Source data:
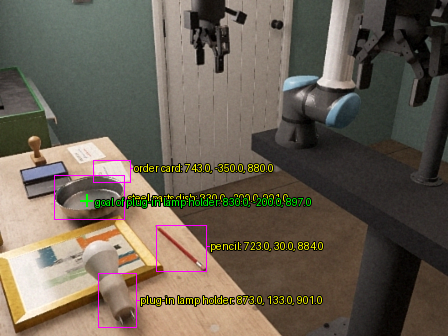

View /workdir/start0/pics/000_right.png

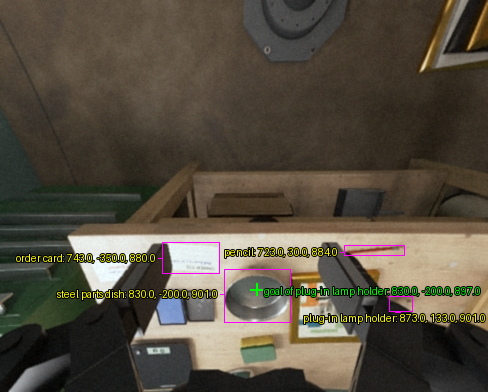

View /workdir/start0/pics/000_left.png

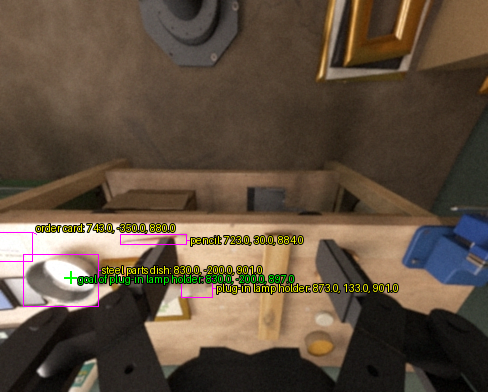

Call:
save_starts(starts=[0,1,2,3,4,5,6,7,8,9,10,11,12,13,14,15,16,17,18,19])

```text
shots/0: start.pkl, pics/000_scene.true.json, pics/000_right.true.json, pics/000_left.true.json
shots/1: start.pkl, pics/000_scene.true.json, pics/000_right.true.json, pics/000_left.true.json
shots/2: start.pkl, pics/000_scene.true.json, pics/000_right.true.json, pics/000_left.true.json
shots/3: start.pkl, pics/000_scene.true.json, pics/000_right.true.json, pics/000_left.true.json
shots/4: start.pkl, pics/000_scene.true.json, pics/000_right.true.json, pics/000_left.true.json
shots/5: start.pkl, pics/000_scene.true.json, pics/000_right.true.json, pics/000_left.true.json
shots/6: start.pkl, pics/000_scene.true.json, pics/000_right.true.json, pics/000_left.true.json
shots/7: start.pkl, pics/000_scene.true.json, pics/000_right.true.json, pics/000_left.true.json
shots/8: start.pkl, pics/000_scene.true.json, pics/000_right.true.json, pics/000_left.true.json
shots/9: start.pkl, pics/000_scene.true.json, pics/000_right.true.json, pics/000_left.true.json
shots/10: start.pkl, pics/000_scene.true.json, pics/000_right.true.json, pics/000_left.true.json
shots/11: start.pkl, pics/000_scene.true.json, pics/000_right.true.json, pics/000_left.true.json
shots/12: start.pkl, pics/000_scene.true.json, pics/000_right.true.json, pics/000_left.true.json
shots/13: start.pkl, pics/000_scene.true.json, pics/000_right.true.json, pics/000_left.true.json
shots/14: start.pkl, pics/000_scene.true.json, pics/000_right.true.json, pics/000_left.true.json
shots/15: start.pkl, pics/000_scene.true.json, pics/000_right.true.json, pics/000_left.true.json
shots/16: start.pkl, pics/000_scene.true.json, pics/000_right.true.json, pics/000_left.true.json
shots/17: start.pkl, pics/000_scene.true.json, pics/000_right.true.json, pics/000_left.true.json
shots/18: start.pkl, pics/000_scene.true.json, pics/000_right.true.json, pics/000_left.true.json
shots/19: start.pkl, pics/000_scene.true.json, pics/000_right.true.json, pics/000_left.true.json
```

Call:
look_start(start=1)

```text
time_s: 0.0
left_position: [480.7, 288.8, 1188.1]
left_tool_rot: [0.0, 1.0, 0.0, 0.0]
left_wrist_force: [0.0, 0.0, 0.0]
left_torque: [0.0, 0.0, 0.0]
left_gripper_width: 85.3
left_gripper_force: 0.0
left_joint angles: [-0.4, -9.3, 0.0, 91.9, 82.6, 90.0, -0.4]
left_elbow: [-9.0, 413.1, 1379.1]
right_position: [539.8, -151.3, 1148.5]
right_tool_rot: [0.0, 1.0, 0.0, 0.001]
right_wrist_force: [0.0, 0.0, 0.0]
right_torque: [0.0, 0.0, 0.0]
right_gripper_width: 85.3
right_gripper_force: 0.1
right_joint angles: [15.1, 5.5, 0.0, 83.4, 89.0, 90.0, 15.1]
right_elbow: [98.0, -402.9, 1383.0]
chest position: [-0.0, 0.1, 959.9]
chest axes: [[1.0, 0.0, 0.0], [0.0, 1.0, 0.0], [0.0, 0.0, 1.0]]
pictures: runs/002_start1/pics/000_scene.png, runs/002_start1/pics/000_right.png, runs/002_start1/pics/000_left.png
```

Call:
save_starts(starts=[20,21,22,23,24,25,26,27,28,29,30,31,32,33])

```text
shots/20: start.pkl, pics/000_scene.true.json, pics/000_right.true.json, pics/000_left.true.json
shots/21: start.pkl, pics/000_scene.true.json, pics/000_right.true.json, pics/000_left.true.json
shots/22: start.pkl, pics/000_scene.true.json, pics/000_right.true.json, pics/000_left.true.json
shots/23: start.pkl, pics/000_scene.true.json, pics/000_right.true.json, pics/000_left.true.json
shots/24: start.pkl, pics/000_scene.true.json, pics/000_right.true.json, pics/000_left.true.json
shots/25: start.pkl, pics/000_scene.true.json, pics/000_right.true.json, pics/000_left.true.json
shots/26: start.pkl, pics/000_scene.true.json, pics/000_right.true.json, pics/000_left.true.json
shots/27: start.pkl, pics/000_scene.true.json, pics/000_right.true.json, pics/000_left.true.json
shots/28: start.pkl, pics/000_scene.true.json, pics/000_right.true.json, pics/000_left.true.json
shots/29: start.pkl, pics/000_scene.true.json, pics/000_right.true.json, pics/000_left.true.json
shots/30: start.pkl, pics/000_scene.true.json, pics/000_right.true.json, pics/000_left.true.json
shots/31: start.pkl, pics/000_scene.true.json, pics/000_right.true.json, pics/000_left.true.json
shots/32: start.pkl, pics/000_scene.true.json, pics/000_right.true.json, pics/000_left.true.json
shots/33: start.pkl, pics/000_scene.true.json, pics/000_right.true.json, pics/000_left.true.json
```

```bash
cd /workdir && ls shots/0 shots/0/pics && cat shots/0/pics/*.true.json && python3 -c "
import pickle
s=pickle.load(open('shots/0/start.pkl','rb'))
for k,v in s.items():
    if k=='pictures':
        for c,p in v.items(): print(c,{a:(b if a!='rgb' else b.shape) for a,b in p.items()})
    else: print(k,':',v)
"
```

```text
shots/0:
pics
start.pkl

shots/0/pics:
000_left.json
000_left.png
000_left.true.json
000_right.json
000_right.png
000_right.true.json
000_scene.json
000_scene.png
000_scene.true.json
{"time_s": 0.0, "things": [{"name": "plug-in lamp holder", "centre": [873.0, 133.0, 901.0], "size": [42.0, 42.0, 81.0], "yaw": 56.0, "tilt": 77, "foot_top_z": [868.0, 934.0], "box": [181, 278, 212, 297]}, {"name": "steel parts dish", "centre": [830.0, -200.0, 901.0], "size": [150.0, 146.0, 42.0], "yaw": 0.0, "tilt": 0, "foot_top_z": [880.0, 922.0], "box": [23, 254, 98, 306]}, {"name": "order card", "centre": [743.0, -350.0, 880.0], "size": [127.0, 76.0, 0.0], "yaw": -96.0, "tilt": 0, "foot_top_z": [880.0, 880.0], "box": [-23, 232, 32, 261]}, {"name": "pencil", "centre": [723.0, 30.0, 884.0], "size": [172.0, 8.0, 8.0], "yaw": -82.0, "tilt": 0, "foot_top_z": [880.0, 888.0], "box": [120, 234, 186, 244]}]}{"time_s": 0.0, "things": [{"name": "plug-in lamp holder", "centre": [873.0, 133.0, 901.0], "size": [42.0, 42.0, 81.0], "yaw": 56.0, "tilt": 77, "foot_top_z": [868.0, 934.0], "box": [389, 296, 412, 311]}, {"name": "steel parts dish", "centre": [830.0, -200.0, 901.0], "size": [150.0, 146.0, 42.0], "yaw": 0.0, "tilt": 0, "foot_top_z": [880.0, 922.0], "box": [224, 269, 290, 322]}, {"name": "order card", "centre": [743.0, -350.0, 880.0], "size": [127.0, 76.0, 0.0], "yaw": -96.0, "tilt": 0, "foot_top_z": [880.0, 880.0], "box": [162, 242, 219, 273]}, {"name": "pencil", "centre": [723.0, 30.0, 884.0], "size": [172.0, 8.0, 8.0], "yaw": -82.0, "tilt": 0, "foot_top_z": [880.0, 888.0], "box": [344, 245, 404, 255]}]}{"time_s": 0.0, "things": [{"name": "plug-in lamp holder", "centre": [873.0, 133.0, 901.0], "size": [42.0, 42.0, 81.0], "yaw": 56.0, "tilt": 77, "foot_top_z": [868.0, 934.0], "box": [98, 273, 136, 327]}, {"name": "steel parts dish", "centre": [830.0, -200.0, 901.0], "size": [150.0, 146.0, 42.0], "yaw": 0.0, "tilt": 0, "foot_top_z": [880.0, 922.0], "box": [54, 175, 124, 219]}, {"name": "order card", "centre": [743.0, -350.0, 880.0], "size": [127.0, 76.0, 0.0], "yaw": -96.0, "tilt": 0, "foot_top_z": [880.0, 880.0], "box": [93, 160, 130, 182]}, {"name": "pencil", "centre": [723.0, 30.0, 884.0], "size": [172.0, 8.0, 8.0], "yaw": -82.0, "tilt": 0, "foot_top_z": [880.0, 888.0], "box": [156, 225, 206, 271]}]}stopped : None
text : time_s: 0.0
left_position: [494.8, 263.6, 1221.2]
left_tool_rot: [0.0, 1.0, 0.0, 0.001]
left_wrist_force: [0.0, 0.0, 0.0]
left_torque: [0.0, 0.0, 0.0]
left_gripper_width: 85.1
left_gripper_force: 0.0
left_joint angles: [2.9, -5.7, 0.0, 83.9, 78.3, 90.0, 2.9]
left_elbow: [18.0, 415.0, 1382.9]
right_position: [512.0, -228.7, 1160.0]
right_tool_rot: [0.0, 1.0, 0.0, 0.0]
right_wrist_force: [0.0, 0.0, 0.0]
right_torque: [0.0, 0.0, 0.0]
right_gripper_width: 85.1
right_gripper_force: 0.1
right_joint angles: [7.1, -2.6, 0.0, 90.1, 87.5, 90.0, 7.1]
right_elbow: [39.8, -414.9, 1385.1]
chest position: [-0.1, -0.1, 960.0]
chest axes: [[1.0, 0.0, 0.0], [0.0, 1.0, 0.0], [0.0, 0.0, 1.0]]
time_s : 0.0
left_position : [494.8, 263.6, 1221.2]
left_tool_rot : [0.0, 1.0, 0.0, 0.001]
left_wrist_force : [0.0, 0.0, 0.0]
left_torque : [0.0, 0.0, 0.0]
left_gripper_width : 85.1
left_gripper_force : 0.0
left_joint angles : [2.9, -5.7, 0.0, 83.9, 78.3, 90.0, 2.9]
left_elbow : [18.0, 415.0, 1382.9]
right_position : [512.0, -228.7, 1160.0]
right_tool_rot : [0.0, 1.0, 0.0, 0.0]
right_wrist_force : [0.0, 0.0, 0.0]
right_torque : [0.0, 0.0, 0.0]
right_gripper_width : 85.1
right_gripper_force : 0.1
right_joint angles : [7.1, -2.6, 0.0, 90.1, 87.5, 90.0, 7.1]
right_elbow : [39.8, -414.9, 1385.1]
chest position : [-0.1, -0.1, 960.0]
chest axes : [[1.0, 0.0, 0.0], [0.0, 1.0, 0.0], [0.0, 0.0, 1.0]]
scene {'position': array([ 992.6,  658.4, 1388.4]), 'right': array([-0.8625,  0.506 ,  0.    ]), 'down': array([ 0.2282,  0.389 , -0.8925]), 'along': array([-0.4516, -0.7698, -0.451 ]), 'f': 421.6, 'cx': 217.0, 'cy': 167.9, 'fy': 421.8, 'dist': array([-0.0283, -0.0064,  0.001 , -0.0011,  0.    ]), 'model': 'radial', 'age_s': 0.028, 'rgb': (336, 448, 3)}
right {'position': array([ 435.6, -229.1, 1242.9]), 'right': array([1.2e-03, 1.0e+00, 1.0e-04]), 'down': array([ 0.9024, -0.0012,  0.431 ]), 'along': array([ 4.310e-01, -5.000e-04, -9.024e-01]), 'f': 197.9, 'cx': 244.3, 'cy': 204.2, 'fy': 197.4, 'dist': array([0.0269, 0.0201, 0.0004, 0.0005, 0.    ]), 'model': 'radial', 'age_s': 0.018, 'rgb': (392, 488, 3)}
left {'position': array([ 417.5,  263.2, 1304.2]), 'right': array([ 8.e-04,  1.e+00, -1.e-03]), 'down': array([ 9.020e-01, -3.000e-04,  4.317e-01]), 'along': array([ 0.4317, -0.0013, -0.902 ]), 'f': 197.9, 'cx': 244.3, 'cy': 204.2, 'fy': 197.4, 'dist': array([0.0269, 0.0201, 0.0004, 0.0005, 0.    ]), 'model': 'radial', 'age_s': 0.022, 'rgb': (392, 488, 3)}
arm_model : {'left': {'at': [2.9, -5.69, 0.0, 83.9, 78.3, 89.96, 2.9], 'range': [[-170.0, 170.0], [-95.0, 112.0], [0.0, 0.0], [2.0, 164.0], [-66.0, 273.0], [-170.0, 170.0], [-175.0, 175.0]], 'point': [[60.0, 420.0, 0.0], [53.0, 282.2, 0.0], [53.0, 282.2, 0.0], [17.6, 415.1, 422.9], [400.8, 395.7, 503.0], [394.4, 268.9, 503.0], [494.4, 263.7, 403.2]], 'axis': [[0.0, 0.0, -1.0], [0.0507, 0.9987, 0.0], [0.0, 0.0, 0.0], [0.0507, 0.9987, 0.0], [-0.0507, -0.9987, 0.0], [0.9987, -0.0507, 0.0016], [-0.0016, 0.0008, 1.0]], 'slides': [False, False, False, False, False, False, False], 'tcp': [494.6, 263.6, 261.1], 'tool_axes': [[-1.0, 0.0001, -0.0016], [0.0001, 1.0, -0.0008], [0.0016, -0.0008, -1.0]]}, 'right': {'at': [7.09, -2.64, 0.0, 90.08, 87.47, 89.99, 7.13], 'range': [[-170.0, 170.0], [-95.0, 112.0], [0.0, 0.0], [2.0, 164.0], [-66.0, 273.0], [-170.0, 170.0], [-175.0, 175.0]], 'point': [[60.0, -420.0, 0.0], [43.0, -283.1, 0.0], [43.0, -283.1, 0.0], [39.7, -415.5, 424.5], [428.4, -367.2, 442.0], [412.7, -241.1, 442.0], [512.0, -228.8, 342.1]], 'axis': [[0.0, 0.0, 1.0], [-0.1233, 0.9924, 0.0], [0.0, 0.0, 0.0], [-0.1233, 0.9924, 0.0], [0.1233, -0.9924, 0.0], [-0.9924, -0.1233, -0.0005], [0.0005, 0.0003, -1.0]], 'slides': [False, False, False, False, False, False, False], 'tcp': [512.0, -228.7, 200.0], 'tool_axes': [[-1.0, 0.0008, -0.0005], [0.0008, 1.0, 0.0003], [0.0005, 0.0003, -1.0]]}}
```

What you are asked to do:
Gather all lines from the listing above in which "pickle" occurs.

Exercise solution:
import pickle
s=pickle.load(open('shots/0/start.pkl','rb'))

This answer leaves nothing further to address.